Transforming a standard office TV into a data hub does more than just look impressive, it actively builds a more informed and proactive team culture. When key performance indicators (KPIs) are always visible, their impact spreads throughout the organization.

  • Boosts Visibility and Awareness: Placing a dashboard in a central location keeps critical metrics — like daily sales figures, marketing campaign performance, or live customer support tickets — in everyone's immediate line of sight. This constant exposure ensures the whole team stays synced with business goals and performance.
  • Fosters a Data-Driven Culture: A highly visible dashboard encourages conversations centered around data. It prompts questions like, "Why did that number just change?" or "Looks like we're close to hitting our monthly target!" This visibility helps everyone, not just analysts, see the direct impact of their work on the company's bottom line.
  • Improves Communication and Efficiency: Instead of waiting for a weekly meeting and a static report, everyone has access to live data. Meetings become more efficient because performance metrics are already visible, allowing the conversation to jump directly to strategy and solutions rather than data review.
  • Increases Motivation and Engagement: A sales leaderboard, progress toward a team goal, or celebrating milestones in real-time can create a sense of shared purpose and healthy competition. It visually reinforces an "all-hands-on-deck" mentality and celebrates collective wins as they happen.
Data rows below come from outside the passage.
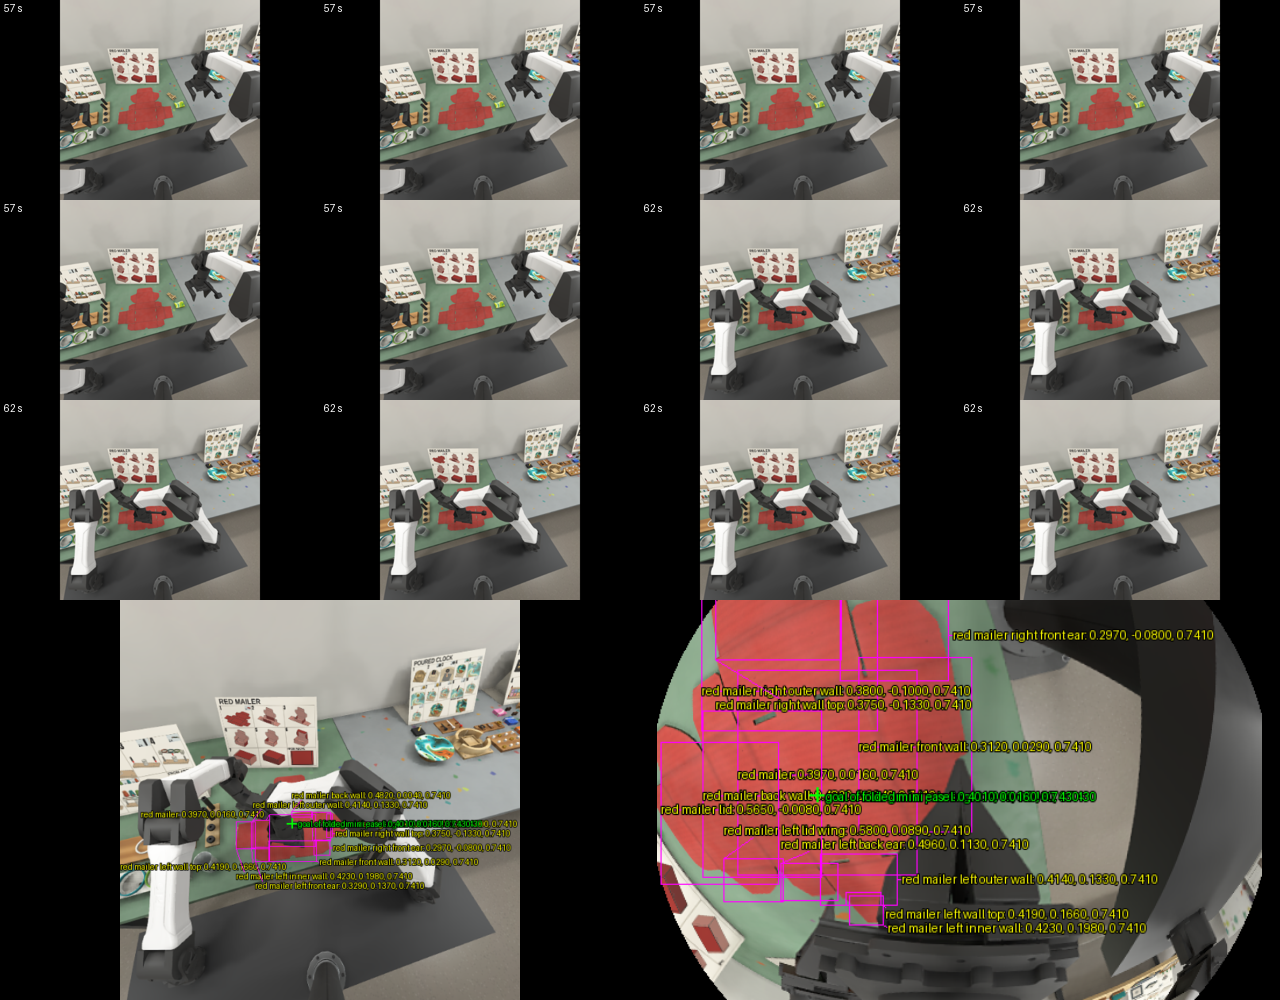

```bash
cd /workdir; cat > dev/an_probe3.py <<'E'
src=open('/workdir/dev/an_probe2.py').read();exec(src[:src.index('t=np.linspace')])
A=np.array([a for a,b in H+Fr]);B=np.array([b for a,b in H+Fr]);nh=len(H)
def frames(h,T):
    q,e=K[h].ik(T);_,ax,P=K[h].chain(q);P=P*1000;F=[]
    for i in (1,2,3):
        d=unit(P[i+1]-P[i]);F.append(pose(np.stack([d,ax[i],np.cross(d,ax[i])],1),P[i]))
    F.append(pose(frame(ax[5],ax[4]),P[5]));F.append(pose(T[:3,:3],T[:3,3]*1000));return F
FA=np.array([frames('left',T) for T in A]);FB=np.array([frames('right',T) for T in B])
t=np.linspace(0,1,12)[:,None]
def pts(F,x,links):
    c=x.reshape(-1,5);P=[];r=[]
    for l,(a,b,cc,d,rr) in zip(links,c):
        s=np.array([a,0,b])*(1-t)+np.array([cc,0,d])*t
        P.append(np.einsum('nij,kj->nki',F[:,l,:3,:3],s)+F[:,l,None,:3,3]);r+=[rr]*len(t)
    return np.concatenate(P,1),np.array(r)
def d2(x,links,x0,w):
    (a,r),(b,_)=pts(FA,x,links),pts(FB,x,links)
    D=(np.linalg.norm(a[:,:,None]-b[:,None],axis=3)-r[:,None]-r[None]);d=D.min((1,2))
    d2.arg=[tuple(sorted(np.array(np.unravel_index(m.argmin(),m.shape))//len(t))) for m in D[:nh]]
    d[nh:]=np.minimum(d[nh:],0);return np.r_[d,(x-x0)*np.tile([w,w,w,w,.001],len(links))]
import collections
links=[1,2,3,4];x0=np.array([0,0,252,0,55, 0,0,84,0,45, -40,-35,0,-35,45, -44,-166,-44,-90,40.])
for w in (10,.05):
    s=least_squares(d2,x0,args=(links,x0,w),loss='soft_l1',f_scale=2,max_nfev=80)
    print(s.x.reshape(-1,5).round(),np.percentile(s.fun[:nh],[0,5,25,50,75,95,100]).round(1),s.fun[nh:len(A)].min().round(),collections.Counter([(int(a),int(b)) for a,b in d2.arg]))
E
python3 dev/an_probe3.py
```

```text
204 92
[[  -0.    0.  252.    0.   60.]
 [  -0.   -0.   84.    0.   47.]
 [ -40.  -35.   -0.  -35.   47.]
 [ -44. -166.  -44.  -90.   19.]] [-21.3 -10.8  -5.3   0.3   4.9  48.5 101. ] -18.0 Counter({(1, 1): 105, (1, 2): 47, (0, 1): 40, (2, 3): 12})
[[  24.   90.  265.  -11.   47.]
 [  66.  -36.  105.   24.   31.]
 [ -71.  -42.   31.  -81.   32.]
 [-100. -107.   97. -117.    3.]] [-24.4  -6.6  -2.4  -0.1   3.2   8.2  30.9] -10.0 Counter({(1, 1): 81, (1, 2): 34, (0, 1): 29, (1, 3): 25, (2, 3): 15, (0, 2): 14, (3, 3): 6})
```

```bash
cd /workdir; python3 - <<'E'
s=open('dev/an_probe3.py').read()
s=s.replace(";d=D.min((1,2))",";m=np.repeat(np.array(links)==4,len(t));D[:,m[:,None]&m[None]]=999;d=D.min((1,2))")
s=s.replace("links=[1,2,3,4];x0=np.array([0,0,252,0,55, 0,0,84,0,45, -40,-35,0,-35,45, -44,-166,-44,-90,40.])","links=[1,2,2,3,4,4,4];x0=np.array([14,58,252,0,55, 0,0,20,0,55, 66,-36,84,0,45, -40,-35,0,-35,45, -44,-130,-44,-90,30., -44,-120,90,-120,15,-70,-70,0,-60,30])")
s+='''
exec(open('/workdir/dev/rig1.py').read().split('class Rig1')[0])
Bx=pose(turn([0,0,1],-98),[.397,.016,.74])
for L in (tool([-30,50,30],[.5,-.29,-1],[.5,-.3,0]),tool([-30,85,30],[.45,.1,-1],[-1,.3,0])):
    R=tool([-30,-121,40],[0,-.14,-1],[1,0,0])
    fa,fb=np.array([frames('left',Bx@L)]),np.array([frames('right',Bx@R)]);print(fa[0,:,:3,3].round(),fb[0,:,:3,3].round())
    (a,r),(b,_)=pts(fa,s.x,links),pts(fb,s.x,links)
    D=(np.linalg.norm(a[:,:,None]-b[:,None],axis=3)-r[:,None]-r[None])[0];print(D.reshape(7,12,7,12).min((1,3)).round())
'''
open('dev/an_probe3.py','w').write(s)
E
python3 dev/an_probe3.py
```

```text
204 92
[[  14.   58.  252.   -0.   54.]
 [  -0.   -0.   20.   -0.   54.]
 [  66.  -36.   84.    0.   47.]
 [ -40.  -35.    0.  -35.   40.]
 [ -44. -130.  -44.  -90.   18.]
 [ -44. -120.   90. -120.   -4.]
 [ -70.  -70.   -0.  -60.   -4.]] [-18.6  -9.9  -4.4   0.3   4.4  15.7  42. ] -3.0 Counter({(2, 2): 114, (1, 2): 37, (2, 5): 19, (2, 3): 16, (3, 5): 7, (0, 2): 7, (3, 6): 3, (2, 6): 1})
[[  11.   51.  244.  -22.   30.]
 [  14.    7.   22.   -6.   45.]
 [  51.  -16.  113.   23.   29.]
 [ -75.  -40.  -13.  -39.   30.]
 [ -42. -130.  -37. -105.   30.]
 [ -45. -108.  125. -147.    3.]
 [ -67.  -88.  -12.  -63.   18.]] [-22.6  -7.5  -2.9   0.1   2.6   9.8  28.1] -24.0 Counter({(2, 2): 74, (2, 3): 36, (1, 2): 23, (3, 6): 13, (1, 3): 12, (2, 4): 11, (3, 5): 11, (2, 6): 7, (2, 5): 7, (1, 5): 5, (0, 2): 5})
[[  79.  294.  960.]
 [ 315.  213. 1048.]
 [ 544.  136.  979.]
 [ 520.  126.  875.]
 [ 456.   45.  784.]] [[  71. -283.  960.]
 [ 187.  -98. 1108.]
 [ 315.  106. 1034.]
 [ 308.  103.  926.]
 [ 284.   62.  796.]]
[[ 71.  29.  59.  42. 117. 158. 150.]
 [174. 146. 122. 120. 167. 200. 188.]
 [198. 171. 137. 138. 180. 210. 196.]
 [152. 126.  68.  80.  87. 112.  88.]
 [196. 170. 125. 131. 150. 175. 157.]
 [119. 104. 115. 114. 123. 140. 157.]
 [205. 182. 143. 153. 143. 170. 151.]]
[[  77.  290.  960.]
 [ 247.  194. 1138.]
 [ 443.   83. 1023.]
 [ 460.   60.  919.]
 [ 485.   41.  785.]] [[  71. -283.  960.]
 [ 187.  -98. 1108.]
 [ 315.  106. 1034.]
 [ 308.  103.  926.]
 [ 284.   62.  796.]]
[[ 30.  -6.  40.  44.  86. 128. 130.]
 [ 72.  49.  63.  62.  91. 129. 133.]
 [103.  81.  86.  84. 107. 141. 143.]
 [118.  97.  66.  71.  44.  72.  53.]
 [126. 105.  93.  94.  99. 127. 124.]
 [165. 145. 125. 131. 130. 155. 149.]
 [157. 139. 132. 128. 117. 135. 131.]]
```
Method 1: The Simple, Low-Tech Approach (PC & TV)

The most straightforward method involves connecting a dedicated computer directly to your television. It's quick to set up and requires minimal technical fuss, making it a great starting point for smaller teams or as a temporary solution.

What You’ll Need

  • A dedicated computer: This doesn't need to be a powerhouse. An old laptop, an Intel NUC, or any small form factor Mini PC will work perfectly.
  • An HDMI Cable: The standard for connecting a computer to a TV.
  • A TV with an HDMI port: Almost any modern TV will have this.
  • Wireless Mouse & Keyboard: While optional, this makes setup and any occasional maintenance much easier than being tethered to the machine.

Step-by-Step Instructions

  1. Connect the PC to the TV using the HDMI cable. Use the TV remote to switch the input source to the corresponding HDMI port.
  2. On the computer, go into your display settings. You can either "duplicate" your primary display or, preferably, "extend" the desktop so the TV acts as a second monitor. Be sure to set the resolution to match your TV’s native resolution (usually 1920x1080 for HD or 3840x2160 for 4K).
  3. Open a web browser on the PC (Google Chrome or Microsoft Edge are excellent choices) and navigate to the Power BI service at https://app.powerbi.com.
  4. Log in with your credentials and open the specific dashboard or report you want to display.
  5. Activate the browser’s full-screen mode, typically by pressing F11 on your keyboard. This will hide the toolbars and menus, giving you a clean, dedicated view of your dashboard.

Pros and Cons

  • Pros: Extremely easy to set up with existing hardware. It’s reliable and gives you full browser functionality.
  • Cons: Requires a dedicated computer that must always be running. You may run into Power BI session timeouts, forcing you to manually log back in. The browser won't refresh the data on its own, you'll need the dashboard's slideshow feature or a browser extension to handle that.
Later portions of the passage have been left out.